The results of Gödel and Cohen about the consistency and independence of CH are metamathematical theorems. Questions that are not within the framework of standard mathematics, but are rather about the framework of mathematics, are part of metamathematics. Today the standard framework for mathematics is first-order logic and ZFC.

Most interesting results in logic are about the interplay between formal theory and model theory. An example of this type of result is Gödel's First Incompleteness Theorem, which tells us that if we have:

then there is a statement U that is true in the model but cannot be proved in the formal theory. This type of statement is consistent with T but "undecidable" in T. Gödel's Completeness theorem tells us that if T is consistent then U is undecidable in T if and only if models exist for both T+U and T+~U. Since ZFC contains arithmetic, it has been known since 1938, when Gödel proved his incompleteness theorems, that it is incomplete. CH was suspected to be one of its undecidable statements but it wasn't until 1963 that Cohen proved the independence of CH. He did this by constructing a model of ZFC in which CH is false (i.e., a model of ZFC+~CH). The technique he used to construct the model is called "forcing." In 1966 Cohen received a Fields Medal for his work.

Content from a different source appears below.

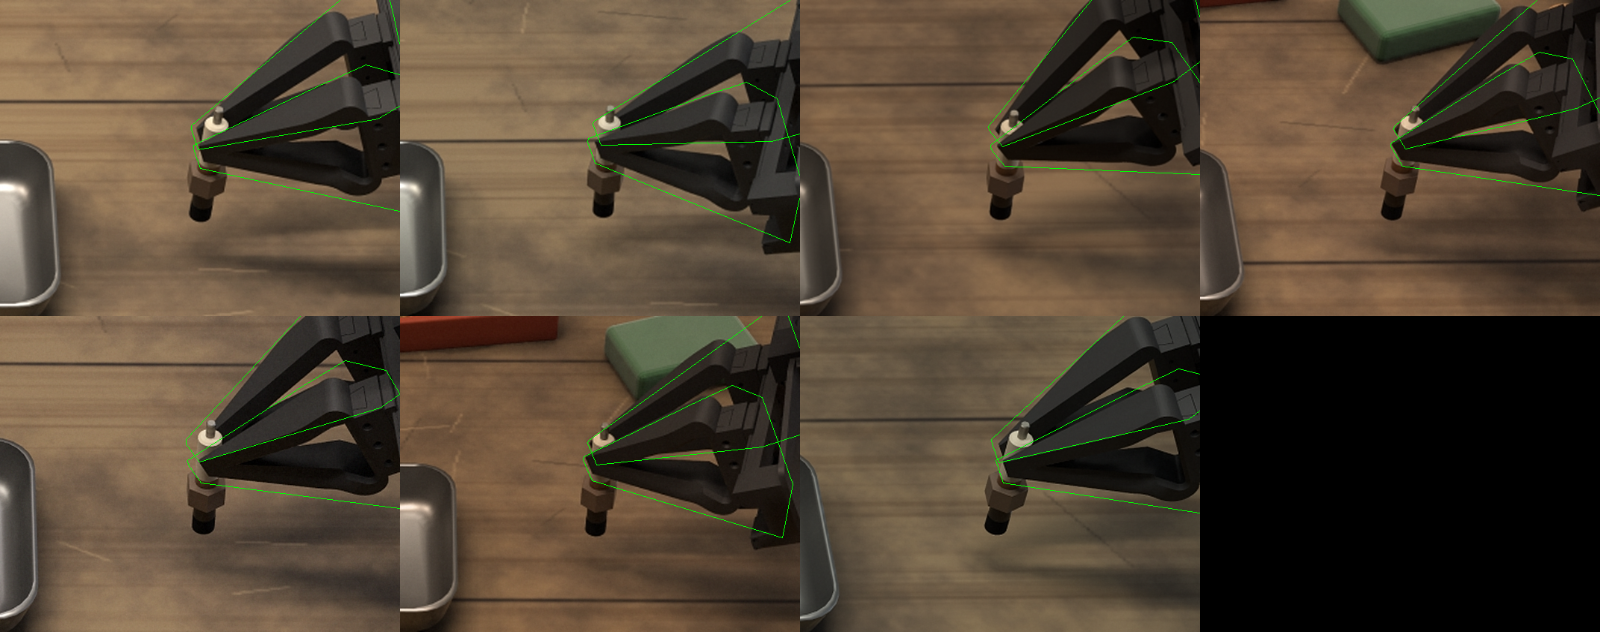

A good discussion of these topics is in What is Mathematical Logic by J.N. Crossley and others. The last chapter gives a nice description of forcing and the construction of a model of ZFC+~CH.


4.1 Models

(standard model, non-standard analysis and the hyperreal line, Hensel's p-adics, forcing models)

One way to resolve CH would be to come up with a model of the reals, which we all accept as being the "correct" interpretation of the reals, in which CH is true or false. A candidate is Robinson's hyperreal line.


4.2 Adding Axioms to ZFC

Most mathematicians work within ZFC but some, usually set theorists, venture into the strange world of ZFC with additional axioms. Many of these axioms were proposed because they shed light on the continuum and CH.


4.2.1 Why Not Just add GCH or ~GCH?

The most obvious axiom to add is one that explicitly asserts GCH or its negation, ~GCH. Since neither GCH nor its negation is "intuitively obvious," this is not done. Whenever someone proves something using either GCH or ~GCH it is explicitly stated. Contrast this with AC, which is used freely in mathematics and its use is often not mentioned.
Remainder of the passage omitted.